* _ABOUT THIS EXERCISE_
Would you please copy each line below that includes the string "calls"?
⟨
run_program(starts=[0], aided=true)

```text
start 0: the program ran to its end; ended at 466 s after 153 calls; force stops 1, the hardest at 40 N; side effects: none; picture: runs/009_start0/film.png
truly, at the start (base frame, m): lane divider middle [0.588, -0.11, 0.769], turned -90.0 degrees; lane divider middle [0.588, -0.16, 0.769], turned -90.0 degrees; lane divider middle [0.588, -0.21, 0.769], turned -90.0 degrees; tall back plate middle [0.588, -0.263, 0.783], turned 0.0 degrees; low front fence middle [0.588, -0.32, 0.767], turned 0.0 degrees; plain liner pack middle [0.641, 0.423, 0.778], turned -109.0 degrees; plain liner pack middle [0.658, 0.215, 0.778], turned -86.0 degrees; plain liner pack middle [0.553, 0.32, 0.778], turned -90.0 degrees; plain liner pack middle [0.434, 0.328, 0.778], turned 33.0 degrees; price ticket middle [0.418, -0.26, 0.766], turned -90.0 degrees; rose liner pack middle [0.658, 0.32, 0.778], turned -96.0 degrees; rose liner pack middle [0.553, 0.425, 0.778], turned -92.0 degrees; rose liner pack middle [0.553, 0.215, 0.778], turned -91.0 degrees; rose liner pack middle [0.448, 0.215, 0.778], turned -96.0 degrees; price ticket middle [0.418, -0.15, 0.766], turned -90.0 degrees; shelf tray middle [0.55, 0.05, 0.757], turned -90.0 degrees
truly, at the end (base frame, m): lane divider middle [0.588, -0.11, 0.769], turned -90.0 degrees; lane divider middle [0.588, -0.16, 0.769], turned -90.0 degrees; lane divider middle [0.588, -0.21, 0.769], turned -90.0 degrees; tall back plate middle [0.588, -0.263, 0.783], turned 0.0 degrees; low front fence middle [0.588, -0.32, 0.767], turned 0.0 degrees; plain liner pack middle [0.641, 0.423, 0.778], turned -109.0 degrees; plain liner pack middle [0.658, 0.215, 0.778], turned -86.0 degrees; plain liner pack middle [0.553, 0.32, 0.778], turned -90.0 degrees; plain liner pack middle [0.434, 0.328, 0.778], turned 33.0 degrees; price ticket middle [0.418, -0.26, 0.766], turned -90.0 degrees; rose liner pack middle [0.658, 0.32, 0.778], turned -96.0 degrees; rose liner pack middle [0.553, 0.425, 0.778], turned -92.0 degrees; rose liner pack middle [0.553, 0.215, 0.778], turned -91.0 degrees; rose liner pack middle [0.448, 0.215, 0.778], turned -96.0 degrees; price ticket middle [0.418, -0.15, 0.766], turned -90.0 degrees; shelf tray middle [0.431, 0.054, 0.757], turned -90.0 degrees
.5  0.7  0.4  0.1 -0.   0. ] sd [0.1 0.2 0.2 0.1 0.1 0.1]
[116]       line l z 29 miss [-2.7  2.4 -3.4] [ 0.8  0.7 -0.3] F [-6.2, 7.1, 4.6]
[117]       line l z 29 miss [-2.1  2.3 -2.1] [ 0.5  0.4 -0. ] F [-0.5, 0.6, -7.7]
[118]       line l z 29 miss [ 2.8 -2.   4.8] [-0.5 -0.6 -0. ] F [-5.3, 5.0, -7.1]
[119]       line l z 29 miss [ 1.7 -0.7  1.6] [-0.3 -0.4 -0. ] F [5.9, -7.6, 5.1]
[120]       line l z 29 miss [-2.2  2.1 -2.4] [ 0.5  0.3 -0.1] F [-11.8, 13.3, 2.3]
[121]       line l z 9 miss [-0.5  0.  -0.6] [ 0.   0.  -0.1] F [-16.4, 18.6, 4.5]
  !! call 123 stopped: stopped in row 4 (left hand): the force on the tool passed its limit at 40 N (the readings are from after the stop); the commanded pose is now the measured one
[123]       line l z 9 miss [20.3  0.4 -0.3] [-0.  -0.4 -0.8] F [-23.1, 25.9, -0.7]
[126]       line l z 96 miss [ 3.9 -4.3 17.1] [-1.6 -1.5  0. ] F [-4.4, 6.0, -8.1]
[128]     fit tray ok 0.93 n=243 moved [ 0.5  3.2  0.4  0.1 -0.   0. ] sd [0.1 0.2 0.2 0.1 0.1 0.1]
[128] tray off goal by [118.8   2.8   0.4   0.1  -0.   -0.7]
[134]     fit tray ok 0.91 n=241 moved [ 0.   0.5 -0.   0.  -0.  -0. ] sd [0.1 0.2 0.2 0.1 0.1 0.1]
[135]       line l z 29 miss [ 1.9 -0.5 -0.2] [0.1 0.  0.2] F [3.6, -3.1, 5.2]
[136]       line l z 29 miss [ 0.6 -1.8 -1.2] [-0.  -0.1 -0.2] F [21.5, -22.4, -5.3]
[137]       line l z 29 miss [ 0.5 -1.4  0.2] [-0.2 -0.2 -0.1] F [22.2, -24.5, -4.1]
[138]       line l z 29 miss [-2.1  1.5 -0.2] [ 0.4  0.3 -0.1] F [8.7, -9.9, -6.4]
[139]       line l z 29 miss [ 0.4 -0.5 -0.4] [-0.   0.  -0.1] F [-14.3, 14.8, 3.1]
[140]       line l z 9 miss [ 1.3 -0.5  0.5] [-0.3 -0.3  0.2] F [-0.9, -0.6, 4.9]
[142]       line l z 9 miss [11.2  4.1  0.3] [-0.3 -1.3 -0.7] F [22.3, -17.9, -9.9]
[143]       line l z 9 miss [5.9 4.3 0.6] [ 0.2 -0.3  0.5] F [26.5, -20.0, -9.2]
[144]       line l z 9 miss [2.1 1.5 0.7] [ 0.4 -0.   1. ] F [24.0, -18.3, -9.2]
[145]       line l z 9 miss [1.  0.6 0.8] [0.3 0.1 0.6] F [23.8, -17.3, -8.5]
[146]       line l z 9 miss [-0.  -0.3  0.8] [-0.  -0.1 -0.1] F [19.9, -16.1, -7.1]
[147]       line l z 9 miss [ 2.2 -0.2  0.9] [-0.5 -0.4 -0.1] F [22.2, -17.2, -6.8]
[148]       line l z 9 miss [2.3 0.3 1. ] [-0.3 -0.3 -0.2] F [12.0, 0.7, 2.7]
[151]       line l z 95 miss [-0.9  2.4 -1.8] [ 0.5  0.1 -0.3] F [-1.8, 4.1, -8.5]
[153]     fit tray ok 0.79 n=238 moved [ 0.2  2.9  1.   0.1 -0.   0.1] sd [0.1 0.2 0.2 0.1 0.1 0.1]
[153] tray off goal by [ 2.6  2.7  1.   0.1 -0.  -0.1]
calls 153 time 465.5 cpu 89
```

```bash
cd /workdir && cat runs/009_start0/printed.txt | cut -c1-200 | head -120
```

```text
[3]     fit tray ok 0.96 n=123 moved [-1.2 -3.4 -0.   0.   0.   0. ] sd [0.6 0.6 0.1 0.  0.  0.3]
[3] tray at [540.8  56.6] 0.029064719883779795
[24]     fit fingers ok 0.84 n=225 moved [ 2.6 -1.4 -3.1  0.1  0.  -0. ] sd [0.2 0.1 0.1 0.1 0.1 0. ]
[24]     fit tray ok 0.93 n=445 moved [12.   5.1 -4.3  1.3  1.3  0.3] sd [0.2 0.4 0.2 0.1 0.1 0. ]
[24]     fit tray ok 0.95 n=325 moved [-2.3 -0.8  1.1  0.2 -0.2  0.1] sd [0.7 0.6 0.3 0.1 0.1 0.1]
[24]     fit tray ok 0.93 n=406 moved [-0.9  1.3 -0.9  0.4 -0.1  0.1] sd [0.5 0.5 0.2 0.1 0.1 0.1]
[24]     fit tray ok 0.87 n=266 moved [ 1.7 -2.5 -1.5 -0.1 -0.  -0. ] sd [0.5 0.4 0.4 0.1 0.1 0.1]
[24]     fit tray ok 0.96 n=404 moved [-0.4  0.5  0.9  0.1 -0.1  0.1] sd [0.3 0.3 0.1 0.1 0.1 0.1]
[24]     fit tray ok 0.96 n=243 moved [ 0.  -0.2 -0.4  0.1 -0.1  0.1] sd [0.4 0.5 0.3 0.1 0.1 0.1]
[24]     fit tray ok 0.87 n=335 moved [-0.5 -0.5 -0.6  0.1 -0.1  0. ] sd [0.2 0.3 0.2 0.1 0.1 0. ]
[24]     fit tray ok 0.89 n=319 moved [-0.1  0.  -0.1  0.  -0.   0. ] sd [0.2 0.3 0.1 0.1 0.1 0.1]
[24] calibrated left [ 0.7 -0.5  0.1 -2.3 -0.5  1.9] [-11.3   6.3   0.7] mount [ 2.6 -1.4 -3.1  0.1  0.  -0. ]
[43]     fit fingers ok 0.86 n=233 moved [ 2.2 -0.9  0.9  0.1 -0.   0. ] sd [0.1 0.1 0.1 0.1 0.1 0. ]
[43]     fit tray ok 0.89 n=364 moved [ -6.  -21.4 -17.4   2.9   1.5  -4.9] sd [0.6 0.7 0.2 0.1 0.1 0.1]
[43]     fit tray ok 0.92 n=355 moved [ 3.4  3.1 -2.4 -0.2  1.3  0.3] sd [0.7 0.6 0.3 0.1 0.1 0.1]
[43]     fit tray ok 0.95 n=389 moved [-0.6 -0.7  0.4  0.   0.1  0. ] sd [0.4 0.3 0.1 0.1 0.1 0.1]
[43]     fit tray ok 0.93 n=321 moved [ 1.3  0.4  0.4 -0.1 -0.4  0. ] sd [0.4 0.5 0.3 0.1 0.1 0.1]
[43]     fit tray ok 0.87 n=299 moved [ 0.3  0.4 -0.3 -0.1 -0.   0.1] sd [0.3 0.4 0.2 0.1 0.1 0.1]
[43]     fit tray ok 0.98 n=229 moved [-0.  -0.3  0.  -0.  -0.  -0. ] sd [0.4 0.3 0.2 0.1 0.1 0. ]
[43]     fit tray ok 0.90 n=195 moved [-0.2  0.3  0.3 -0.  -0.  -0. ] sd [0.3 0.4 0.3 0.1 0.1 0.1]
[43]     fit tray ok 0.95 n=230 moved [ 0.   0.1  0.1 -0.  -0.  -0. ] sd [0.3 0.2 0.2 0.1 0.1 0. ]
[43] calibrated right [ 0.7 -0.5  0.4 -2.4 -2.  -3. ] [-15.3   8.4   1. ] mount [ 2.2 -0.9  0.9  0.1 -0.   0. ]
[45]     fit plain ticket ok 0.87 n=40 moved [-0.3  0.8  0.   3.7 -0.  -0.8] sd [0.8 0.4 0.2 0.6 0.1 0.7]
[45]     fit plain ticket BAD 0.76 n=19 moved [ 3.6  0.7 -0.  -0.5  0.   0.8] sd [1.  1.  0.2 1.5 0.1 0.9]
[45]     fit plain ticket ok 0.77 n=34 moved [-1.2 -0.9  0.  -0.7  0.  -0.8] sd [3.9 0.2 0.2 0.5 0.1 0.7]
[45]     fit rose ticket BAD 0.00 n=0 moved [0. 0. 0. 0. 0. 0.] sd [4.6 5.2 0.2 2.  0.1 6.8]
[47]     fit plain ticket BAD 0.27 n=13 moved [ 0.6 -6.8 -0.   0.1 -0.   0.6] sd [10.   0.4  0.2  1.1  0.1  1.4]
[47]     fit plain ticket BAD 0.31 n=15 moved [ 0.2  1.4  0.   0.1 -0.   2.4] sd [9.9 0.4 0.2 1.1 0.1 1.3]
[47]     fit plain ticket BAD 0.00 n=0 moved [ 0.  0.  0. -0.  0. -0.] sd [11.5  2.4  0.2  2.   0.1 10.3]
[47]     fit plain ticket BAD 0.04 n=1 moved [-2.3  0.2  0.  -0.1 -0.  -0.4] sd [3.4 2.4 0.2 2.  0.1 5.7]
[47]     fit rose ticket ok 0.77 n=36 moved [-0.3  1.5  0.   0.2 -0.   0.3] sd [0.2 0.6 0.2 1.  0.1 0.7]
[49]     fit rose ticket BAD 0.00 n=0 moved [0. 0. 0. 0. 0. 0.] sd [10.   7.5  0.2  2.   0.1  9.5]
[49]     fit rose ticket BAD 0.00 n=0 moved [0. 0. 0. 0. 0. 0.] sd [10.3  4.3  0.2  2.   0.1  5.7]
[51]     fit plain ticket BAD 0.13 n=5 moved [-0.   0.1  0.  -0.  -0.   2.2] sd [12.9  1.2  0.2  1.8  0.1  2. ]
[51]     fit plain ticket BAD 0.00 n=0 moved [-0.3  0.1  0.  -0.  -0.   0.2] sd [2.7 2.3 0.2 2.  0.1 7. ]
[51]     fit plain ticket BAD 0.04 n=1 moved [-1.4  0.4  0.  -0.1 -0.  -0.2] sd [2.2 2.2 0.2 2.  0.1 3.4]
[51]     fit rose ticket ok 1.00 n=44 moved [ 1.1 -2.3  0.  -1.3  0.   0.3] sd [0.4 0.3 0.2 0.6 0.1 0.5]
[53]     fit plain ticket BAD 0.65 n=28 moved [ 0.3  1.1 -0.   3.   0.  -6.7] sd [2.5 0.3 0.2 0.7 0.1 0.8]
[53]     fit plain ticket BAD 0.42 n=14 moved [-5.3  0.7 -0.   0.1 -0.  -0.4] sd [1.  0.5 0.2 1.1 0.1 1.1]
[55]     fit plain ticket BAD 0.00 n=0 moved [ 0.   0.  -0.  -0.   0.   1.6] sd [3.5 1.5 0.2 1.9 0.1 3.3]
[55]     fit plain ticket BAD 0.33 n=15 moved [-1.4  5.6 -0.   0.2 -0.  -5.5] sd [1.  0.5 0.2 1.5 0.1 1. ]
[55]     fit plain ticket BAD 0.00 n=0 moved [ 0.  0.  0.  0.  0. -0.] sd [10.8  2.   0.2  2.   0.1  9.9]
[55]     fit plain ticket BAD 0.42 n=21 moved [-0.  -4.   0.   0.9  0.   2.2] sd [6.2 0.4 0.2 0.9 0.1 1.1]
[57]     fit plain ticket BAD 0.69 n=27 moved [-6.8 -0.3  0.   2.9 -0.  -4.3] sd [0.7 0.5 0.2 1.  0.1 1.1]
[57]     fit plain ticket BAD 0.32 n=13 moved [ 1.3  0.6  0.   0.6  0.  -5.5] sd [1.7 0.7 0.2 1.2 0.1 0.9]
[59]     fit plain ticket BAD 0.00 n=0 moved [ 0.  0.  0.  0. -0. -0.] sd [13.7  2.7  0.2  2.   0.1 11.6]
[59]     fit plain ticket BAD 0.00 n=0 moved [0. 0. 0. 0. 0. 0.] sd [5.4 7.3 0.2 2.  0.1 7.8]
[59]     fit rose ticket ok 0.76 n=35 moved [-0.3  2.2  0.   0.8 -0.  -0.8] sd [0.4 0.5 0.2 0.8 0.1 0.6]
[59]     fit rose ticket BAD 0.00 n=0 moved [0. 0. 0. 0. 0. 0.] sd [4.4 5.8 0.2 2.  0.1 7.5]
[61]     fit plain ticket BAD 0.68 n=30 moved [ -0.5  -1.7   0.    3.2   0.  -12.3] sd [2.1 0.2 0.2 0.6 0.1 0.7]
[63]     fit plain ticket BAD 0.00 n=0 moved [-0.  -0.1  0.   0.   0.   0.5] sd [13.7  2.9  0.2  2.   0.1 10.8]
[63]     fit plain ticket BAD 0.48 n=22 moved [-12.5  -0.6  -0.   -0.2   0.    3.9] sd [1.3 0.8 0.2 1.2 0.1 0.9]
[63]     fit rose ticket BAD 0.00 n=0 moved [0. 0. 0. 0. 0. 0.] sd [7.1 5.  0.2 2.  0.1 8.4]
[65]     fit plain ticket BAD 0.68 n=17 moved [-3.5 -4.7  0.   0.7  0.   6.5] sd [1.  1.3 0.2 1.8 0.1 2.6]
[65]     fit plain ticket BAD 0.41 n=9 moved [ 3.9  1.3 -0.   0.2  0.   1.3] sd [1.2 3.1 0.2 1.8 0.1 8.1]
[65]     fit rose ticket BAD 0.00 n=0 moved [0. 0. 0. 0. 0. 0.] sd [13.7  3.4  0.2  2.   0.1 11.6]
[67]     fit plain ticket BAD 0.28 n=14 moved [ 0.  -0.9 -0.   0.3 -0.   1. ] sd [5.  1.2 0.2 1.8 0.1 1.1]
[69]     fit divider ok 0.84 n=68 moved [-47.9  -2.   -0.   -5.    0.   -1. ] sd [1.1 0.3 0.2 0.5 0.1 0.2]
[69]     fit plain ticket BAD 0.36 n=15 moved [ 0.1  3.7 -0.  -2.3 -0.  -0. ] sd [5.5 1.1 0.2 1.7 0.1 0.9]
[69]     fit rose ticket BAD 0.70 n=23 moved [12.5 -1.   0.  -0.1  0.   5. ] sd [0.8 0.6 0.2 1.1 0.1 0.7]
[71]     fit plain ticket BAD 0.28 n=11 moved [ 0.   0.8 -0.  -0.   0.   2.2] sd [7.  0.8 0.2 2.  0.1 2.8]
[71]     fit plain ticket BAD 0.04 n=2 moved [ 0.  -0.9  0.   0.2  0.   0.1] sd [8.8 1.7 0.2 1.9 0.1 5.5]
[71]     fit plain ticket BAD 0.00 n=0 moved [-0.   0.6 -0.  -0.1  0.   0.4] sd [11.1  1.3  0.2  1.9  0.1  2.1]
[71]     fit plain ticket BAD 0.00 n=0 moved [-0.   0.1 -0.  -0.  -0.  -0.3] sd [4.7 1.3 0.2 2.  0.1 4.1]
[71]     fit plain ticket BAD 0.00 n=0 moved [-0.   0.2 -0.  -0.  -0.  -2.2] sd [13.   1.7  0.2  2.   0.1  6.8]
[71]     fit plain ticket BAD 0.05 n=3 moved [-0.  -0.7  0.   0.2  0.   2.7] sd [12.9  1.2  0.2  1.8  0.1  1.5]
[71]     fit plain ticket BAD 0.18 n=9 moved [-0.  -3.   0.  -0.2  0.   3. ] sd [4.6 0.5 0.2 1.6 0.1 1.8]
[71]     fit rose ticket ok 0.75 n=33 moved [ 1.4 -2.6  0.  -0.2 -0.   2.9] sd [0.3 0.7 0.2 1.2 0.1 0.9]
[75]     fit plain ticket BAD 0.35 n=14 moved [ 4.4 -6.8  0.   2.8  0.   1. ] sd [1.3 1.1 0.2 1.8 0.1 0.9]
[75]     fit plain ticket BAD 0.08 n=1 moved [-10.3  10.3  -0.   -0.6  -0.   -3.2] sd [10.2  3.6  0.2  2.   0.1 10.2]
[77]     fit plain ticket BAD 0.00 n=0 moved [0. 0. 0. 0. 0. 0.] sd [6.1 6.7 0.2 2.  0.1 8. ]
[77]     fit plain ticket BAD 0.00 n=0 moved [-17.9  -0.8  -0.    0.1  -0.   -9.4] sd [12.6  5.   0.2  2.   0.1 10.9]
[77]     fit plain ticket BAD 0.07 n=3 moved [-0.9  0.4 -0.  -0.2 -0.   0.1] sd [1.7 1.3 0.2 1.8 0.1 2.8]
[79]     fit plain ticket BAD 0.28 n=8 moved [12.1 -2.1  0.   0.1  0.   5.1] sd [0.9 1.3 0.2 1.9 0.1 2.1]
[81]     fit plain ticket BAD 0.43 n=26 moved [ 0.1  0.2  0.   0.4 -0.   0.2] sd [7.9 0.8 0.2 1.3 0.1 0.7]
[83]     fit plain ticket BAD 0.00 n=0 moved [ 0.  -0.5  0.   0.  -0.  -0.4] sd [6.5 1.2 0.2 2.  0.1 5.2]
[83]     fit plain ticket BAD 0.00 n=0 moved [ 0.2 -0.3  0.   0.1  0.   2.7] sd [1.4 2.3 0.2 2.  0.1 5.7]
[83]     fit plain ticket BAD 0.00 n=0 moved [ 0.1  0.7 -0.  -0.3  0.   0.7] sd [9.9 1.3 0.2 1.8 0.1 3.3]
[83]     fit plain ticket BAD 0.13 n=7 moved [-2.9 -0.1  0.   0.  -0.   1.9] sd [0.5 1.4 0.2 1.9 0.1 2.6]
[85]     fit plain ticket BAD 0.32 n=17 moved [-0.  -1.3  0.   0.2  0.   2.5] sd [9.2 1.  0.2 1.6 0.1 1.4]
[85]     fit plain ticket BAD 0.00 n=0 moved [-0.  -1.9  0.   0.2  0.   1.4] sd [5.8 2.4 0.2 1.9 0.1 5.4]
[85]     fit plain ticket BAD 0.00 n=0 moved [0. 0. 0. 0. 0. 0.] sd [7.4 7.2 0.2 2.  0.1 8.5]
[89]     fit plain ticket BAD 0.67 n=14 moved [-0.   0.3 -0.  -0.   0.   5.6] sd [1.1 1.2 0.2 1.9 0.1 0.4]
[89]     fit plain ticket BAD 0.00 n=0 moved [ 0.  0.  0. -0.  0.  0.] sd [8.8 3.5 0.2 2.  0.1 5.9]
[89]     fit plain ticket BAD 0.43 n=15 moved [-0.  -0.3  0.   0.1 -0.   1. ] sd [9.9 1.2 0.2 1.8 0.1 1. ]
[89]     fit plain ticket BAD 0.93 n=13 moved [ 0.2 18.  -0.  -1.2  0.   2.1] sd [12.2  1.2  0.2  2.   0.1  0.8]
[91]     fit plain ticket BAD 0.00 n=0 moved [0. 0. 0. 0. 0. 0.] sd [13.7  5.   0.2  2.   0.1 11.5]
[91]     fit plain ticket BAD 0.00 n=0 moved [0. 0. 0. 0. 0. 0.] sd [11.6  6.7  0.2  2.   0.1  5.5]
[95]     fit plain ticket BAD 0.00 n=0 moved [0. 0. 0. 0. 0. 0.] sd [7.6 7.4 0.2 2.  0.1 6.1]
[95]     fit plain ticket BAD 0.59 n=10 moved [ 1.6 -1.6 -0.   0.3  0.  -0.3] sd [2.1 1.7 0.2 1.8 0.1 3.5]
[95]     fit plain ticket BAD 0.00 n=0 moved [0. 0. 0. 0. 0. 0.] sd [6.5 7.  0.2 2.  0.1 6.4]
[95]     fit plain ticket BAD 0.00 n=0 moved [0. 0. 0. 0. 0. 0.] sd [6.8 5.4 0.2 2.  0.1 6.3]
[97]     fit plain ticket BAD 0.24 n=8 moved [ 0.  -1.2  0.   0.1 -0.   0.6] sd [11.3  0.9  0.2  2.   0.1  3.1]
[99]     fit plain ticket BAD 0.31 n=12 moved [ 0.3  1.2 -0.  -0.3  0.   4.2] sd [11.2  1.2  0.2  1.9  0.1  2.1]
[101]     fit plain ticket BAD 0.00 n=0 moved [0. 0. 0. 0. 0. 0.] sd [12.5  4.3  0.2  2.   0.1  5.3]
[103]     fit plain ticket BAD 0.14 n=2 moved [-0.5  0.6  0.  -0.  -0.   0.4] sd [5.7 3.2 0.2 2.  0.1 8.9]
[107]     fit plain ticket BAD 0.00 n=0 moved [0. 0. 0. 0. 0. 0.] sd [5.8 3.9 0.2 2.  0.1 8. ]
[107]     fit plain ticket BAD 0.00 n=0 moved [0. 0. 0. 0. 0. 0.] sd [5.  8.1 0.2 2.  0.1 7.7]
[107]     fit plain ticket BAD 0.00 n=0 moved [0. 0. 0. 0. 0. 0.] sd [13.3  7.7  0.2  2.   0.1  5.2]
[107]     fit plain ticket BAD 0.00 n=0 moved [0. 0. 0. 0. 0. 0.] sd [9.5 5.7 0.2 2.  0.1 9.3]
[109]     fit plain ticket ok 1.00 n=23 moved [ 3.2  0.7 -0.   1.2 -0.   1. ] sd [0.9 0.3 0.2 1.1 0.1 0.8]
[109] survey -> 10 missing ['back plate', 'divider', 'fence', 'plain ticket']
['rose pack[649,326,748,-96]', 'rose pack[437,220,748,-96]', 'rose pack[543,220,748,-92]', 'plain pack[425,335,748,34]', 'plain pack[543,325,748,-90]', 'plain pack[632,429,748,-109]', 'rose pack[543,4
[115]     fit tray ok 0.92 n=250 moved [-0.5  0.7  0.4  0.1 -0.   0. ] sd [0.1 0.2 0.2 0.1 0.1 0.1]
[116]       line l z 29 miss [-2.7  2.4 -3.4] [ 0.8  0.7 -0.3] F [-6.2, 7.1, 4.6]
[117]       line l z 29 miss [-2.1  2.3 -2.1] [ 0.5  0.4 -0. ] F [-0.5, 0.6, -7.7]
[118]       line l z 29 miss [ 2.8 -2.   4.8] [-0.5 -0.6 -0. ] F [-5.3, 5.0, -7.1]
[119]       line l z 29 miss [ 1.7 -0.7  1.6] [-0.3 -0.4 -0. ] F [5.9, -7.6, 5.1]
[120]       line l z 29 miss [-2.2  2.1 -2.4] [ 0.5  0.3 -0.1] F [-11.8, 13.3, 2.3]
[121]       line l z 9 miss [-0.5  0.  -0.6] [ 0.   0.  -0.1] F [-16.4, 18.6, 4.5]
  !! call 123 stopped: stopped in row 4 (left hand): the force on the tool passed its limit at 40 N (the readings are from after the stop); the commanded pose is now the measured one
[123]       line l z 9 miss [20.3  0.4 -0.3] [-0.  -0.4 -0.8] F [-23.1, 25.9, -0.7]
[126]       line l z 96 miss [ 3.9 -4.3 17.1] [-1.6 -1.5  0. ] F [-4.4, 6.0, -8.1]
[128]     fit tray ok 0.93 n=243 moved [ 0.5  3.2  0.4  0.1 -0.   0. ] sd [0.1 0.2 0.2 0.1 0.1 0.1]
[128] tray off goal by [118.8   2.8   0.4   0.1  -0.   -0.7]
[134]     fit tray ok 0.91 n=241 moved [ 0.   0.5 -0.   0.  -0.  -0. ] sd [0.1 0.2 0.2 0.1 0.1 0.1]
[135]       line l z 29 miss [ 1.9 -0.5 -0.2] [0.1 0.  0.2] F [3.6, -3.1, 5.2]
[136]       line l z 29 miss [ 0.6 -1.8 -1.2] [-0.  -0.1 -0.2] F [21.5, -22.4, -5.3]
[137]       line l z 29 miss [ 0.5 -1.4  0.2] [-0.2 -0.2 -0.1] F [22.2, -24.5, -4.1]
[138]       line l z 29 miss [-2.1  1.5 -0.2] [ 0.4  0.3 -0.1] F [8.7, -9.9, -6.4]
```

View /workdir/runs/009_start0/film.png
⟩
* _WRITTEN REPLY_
start 0: the program ran to its end; ended at 466 s after 153 calls; force stops 1, the hardest at 40 N; side effects: none; picture: runs/009_start0/film.png
calls 153 time 465.5 cpu 89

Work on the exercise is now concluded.